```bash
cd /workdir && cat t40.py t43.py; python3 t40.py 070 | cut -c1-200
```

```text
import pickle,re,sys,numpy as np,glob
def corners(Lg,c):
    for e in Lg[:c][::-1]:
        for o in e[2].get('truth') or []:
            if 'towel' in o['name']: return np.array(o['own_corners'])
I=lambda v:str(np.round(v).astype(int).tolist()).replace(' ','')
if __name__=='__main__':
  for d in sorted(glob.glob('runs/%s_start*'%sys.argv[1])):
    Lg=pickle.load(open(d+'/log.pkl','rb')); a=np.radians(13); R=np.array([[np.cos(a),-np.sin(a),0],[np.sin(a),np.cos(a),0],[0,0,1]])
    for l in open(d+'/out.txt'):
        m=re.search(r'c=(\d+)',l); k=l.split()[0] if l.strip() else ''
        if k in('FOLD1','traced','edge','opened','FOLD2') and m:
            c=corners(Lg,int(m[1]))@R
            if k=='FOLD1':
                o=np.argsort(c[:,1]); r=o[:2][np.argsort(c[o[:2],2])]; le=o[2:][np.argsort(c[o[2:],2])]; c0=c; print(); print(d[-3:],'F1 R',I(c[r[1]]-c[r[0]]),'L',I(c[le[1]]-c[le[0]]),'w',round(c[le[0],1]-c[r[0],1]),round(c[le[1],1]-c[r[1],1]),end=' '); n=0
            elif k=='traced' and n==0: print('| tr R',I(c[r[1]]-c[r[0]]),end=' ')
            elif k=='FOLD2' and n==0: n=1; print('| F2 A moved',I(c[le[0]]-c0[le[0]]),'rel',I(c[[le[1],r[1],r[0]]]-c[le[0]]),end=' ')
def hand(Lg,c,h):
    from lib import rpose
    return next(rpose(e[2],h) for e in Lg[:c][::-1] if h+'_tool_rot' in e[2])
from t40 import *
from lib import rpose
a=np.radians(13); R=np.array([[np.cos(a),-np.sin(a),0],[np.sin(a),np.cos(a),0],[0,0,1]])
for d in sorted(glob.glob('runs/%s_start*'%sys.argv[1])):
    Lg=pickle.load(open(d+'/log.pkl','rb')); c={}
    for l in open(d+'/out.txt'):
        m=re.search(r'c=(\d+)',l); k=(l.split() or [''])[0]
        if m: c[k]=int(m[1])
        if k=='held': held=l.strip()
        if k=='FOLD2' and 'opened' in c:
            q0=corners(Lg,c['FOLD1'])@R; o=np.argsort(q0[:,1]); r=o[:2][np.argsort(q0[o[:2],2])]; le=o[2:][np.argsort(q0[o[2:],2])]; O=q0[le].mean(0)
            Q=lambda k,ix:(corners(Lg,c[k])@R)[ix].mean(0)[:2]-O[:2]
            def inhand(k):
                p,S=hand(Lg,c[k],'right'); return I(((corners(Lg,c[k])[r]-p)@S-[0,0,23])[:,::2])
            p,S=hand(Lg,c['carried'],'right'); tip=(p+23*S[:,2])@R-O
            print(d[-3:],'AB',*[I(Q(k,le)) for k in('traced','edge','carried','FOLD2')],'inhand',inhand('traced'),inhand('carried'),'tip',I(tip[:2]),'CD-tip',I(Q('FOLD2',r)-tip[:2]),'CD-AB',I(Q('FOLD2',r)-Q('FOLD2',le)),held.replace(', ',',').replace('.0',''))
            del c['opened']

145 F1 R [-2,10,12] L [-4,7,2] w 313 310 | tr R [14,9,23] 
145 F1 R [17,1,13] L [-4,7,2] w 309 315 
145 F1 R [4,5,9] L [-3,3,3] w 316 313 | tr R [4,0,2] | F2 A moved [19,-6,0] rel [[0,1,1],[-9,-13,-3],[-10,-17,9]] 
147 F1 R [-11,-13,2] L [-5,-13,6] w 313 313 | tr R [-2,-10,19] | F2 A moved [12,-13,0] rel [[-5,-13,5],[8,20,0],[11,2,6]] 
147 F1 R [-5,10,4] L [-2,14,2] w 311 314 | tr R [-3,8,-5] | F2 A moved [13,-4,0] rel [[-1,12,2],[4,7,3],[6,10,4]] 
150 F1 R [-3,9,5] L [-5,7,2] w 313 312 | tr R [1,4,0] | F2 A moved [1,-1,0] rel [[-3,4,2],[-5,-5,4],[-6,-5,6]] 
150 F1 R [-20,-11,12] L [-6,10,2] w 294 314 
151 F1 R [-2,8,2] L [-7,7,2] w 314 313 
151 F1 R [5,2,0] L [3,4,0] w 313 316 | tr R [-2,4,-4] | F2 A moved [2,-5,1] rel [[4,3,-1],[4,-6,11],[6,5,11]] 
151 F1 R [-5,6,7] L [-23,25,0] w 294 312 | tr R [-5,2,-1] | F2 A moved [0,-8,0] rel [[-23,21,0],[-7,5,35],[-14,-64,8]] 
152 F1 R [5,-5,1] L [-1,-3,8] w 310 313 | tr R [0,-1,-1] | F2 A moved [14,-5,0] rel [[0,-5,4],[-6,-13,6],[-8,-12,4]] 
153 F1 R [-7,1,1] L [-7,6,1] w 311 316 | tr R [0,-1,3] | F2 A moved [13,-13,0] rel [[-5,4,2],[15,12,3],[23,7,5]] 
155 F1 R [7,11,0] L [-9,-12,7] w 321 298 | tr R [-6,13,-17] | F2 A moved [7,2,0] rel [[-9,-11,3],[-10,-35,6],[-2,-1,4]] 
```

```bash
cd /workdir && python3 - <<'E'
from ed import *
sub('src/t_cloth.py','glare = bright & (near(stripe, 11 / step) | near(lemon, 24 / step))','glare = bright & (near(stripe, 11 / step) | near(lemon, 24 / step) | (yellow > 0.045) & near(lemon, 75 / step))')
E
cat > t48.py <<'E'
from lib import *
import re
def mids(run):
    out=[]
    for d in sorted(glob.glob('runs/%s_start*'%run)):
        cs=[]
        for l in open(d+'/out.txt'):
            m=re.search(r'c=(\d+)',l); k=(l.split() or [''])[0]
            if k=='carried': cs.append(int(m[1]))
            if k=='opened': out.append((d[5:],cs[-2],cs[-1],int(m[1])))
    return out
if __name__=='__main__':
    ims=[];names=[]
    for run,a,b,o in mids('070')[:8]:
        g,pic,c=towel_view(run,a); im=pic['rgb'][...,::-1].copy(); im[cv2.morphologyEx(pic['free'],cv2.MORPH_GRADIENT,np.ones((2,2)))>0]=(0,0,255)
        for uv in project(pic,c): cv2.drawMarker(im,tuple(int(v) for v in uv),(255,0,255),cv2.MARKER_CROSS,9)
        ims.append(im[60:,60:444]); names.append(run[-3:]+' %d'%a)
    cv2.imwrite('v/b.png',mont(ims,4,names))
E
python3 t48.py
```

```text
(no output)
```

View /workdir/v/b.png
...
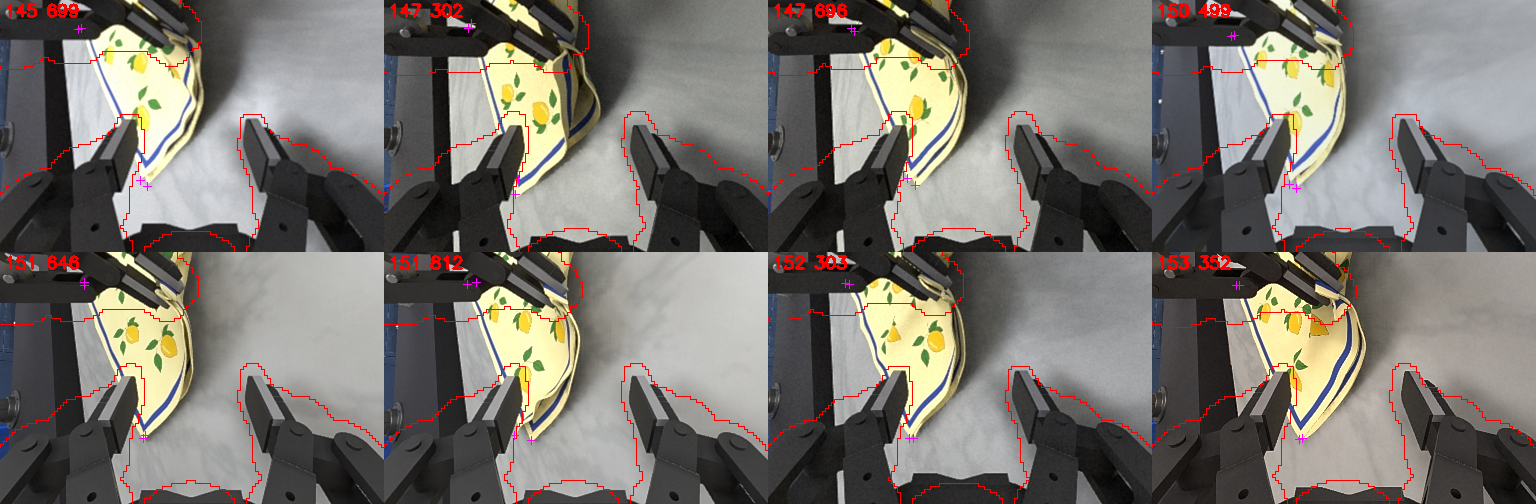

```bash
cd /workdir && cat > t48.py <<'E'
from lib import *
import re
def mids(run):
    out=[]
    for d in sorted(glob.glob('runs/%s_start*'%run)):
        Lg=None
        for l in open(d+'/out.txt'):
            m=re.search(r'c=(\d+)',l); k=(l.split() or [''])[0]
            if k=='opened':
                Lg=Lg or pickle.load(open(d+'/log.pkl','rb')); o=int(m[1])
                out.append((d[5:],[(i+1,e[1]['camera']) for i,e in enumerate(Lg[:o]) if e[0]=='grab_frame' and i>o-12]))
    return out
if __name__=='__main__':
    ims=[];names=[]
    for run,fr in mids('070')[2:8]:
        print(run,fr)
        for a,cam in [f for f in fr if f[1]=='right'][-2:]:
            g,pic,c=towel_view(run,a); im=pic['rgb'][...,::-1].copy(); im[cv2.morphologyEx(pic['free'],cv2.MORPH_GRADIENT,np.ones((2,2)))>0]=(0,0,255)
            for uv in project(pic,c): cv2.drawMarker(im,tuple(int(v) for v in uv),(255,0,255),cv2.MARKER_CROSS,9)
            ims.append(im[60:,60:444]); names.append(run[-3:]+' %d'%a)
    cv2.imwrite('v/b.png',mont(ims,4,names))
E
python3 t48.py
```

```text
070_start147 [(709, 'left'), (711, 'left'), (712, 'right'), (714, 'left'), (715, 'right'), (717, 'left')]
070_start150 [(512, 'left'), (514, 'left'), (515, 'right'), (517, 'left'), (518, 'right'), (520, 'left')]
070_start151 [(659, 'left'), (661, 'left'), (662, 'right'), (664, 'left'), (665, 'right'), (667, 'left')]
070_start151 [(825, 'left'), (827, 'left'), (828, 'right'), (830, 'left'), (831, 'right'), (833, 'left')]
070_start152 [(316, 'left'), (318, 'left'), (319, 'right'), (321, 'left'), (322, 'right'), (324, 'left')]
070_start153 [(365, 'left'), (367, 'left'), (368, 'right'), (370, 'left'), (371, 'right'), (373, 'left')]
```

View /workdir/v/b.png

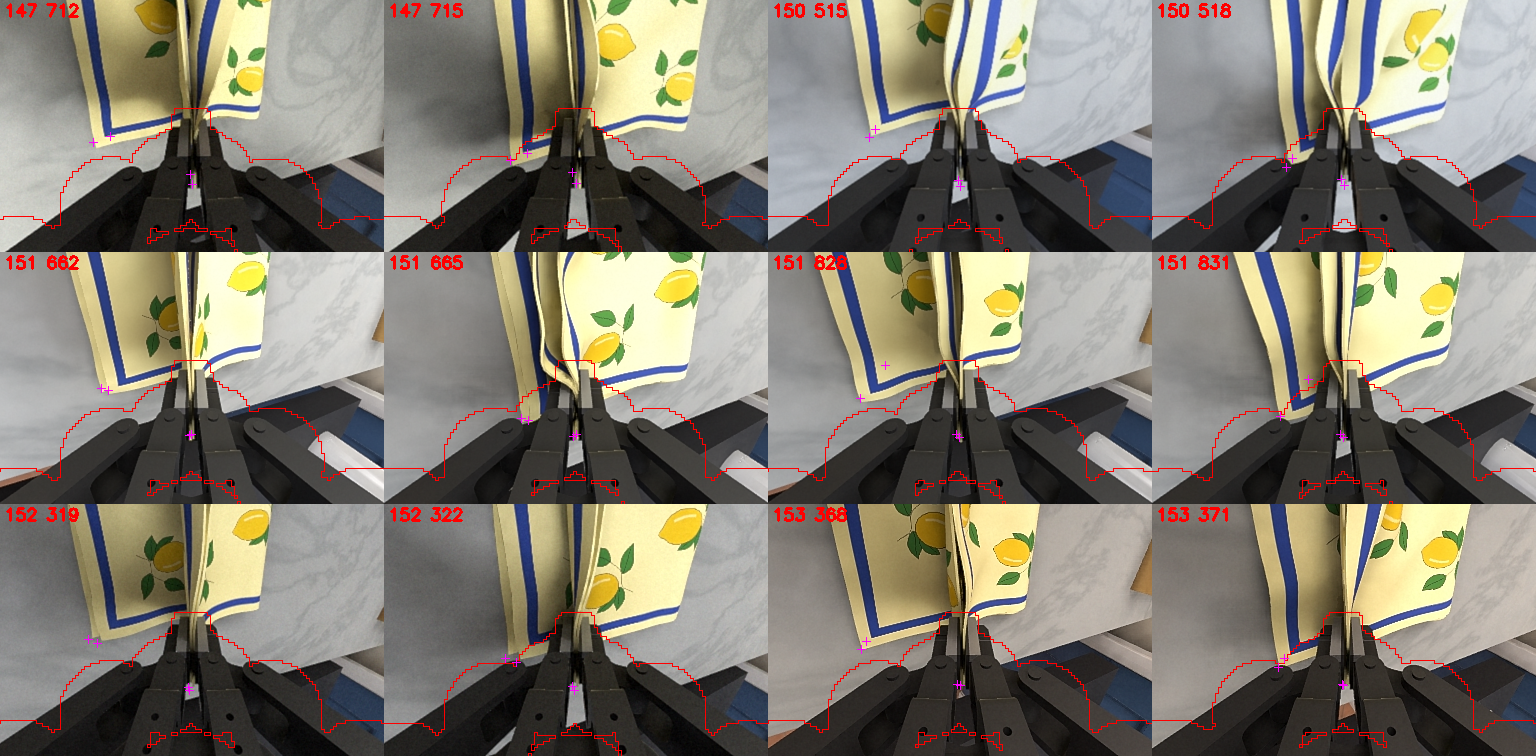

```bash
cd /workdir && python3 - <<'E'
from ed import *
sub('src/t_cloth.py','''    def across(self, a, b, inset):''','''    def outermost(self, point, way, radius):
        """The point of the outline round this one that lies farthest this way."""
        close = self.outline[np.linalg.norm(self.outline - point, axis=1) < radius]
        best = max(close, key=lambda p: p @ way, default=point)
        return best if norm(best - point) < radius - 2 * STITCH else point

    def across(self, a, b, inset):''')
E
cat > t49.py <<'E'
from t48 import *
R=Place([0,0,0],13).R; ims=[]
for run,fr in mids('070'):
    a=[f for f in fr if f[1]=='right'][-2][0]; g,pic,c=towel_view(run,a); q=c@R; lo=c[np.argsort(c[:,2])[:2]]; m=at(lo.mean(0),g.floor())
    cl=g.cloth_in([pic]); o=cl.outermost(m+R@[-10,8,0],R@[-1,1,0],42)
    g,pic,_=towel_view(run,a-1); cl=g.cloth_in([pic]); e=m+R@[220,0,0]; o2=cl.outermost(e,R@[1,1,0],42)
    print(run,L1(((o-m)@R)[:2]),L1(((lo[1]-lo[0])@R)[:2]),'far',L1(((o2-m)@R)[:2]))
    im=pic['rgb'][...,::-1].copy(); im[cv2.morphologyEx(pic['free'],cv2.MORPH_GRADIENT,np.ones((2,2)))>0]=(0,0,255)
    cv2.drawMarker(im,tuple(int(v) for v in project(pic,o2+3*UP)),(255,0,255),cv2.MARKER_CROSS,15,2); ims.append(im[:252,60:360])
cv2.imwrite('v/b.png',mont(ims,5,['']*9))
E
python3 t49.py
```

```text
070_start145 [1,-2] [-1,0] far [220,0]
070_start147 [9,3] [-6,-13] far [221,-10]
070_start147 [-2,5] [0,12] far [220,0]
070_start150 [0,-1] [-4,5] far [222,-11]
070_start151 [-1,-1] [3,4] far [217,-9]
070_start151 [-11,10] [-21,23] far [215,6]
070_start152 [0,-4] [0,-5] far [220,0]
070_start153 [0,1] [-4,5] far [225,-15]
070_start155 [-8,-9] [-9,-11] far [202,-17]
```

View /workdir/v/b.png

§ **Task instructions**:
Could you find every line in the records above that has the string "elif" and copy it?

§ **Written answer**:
            elif k=='traced' and n==0: print('| tr R',I(c[r[1]]-c[r[0]]),end=' ')
            elif k=='FOLD2' and n==0: n=1; print('| F2 A moved',I(c[le[0]]-c0[le[0]]),'rel',I(c[[le[1],r[1],r[0]]]-c[le[0]]),end=' ')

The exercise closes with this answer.